Yes, each site will develop its own process for notifying all participants in a timely manner.

Participants will continue to be seen for follow up, but no additional vaccinations will be administered.

Most of Step participants had received the full complement of three vaccinations.

There are only about 14 people still on the schedule to get their 3rd injection in Step; they will not receive this vaccination.

The Step study, also known as HVTN 502 or Merck V520-023, is a clinical trial to evaluate the safety and preliminary efficacy of an investigational HIV vaccine developed by Merck that induces HIV-specific cell-mediated immunity (CMI). CMI is a type of immune response that prompts the body to produce a type of white blood cell (T lymphocyte, T cells) that helps kill HIV-infected cells. The trial is designed to determine if the vaccine can prevent HIV infection in HIV-negative individuals exposed to HIV through their behaviors or modify the course of HIV infection for those infected during the study.

Merck & Co. Inc and NIAID are co-sponsoring this HIV vaccine trial. The study is being conducted by the HIV Vaccine Trials Network (HVTN) and Merck.

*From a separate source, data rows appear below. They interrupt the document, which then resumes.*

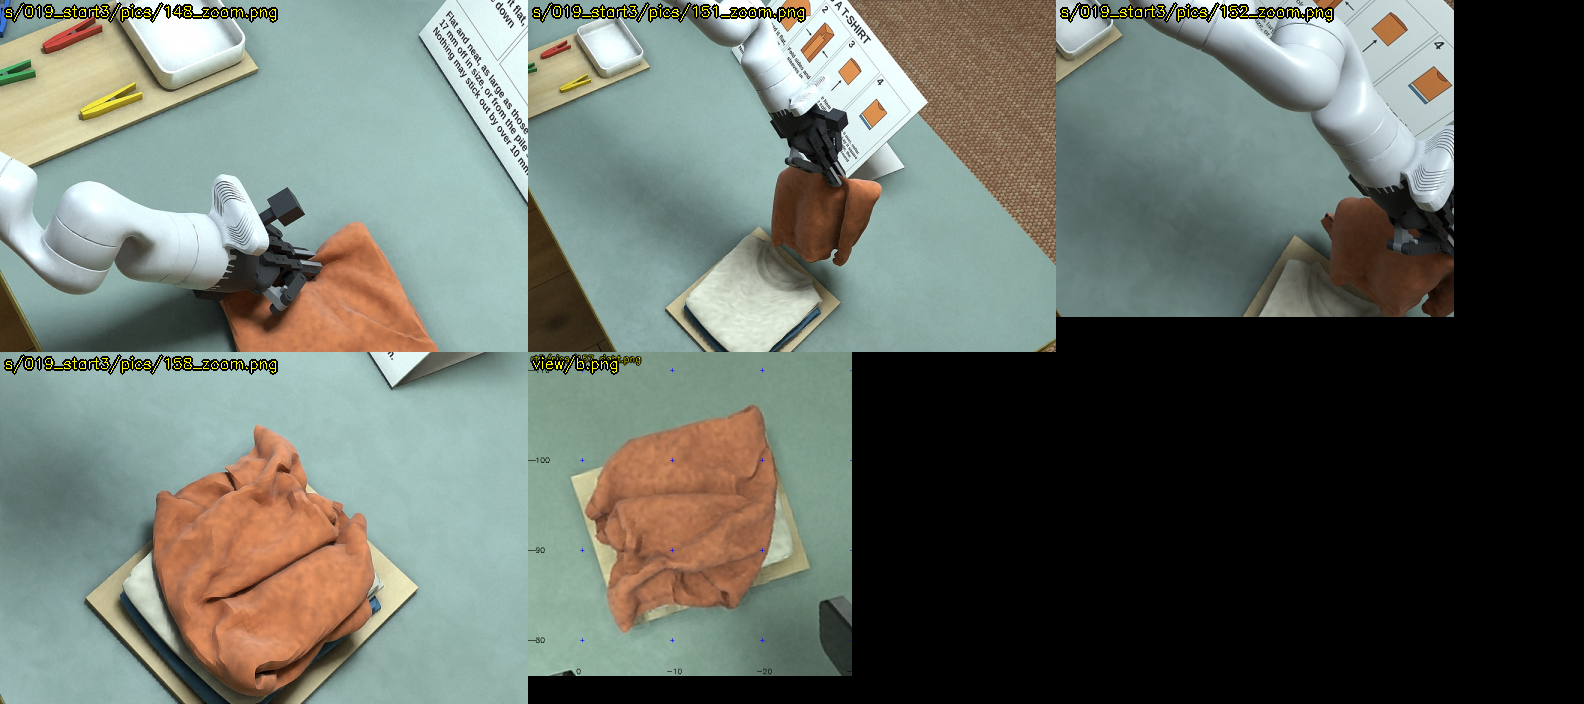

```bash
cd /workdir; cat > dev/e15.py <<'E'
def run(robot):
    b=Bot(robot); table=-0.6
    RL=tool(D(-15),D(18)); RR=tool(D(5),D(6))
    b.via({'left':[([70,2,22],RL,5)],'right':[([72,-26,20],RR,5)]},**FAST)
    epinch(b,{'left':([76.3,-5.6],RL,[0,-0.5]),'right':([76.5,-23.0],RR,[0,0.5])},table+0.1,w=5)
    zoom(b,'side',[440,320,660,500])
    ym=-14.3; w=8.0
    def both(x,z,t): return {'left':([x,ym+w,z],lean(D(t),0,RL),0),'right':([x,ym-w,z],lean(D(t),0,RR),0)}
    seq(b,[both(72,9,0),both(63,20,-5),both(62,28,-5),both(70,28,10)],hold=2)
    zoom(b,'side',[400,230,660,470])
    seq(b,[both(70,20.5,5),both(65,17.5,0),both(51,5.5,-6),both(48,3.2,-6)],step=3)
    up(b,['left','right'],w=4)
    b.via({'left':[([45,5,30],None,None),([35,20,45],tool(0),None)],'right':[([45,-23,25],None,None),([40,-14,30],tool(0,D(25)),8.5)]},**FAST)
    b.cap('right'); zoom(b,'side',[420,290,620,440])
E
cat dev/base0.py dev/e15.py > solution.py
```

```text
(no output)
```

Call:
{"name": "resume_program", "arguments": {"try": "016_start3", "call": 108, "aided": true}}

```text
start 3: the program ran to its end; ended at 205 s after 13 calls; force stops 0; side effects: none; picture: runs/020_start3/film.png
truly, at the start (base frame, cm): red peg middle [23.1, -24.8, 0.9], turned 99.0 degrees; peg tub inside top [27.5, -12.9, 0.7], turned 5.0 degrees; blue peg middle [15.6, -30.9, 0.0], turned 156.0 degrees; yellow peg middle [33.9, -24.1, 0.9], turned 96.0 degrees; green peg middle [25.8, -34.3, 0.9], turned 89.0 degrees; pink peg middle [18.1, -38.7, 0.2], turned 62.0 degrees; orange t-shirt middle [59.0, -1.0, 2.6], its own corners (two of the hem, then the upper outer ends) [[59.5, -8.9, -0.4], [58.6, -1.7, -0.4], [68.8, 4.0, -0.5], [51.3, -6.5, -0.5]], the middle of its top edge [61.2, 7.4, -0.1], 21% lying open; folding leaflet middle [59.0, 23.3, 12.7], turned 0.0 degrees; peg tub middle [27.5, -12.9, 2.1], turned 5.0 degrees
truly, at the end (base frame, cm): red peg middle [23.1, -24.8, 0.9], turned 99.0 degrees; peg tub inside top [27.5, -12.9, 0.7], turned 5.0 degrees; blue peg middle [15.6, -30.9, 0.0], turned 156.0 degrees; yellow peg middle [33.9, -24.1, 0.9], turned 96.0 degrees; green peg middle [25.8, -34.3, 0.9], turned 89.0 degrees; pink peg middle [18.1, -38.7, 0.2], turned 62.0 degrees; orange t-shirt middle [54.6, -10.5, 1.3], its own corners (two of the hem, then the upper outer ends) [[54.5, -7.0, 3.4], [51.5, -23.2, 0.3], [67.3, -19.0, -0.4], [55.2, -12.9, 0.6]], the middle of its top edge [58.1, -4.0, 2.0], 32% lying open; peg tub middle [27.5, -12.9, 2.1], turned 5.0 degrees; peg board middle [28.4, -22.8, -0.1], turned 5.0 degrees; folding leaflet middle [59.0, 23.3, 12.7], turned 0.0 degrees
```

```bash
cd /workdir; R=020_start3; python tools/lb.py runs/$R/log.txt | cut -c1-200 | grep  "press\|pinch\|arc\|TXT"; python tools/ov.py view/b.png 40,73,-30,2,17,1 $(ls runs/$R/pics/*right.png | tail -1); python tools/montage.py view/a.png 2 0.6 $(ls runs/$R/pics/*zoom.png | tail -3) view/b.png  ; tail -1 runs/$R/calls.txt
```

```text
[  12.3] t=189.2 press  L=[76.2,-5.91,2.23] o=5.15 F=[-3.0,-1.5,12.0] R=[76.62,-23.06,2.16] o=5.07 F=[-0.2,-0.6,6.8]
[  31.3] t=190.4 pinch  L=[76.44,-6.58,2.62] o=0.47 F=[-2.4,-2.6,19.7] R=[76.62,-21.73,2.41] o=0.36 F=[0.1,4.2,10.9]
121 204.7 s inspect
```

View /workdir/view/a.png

The study is testing the MRKAd5 HIV-1 gag/pol/nef trivalent vaccine. The vaccine is a mixture of three components, each with a common weakened version of a type 5 adenovirus that serves as a delivery vector or carrier and one of three different HIV genes known as gag, pol and nef. The vaccine cannot cause an infection in any person, as the genes are synthetically produced. Additionally, volunteers cannot get infected from the vaccine vector. Although many types of adenoviruses are among the causes of upper respiratory ailments such as the common cold, the adenovirus used in the investigational vaccine has been modified so that it cannot multiply itself. This vaccine has been tested in close to 2500 people and has been found to be generally well-tolerated and capable of inducing CMI responses.

The trial, which began in December 2004, enrolled 3,008 adult volunteers at sites around the world.

The study site locations include:

North America: Boston; Birmingham, AL; Chicago; Decatur (Atlanta), GA; Denver; Houston; Los Angeles; Miami; New York; Newark, NJ, Philadelphia; Rochester, NY; St. Louis; San Francisco; Seattle; Toronto; Montreal; Vancouver, BC;.

South America: Iquitos and Lima, Peru; Rio de Janeiro and Sao Paulo, Brazil

Caribbean: Santo Domingo, Dominican Republic; Port-au-Prince, Haiti; San Juan, Puerto Rico; Kingston, Jamaica.

Australia: Sydney

The Step study is a multicenter, randomized, double-blind, placebo-controlled phase IIb "test-of-concept" clinical trial. The trial enrolled HIV-negative volunteers between 18 and 45 years of age at high risk of HIV infection and who met certain medical and non-medical criteria. After an initial HIV screening, confirmation of eligibility criteria, and thorough informed consent process, participants were randomly assigned to receive either the study vaccine or placebo. Neither the study investigators nor the trial participants know who is getting the study vaccine or placebo until the trial is completed. All participants were to be followed for up to four years to check the HIV status of the volunteers during regular study visits.

All participants receive risk reduction counseling and condoms at each study visit as part of participation throughout the trial. Infected volunteers will be referred for HIV evaluation, treatment and care and offered continued immunological and virological follow-up assessment in this trial.

Initially, the study only enrolled individuals with low pre-existing antibodies to type 5 adenovirus but was later opened to anyone irrespective of pre-existing level of antibodies following an early data assessment from other studies.